En 1987, Pascal Fouché publie l’Édition française sous l’occupation, et dans le tome I, page 199, il écrit :
« La guerre a eu pour effet immédiat l’arrêt presque total des importations de papier, et la diminution des effectifs dans les papeteries françaises a rapidement conduit à une grave pénurie. L’armistice a relancé la production mais elle demeure loin de son niveau d’avant-guerre, et les importations sont également moins importantes. Le gouvernement prend des mesures pour récupérer les vieux papiers ; depuis le 15 mai 1940, il est interdit de les jeter dans les poubelles sous peine d’amende…/… On trouve moins de sortes de papier, moins de formats différents, et moins de grammages différents, mais au début de l’Occupation, on peut encore produire. Dès les premiers mois de 1941, on commence à évoquer un possible contingentement du papier du fait de la rareté des matières premières ».

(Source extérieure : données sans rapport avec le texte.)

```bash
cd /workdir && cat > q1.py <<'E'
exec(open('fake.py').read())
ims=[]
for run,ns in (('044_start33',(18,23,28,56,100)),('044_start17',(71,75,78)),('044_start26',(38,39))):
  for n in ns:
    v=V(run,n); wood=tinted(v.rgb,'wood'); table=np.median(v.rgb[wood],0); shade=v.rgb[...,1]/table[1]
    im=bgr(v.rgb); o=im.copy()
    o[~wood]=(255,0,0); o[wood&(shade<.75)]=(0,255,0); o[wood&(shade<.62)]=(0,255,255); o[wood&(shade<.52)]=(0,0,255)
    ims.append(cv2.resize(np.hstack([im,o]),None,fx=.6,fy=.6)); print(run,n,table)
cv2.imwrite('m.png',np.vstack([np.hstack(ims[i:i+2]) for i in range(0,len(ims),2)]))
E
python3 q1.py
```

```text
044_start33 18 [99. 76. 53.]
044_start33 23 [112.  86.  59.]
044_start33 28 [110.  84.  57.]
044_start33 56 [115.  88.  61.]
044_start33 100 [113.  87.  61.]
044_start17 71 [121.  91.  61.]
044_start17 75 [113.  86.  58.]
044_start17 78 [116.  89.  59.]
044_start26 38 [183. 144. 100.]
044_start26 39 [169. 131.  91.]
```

En juin 2012, dans la Revue Des Deux Mondes, pages 119 à 126, André Derval publie un article intitulé Papiers français sous l’occupation. Il écrit :
« La situation se révèle en effet d’autant plus aiguë que la production et la distribution du papier étaient déjà problématiques avant l’Occupation. Le procès-verbal d’une réunion de la Commission exécutive de la Fédération des journaux français, datée du 20 février 1940, indiquait par exemple qu’il fallait se féliciter du décret du 20 janvier « obligeant les exploitants forestiers à livrer aux usines de papier leur bois de sapin et d’épicéa, à l’exclusion de tous autres usages ».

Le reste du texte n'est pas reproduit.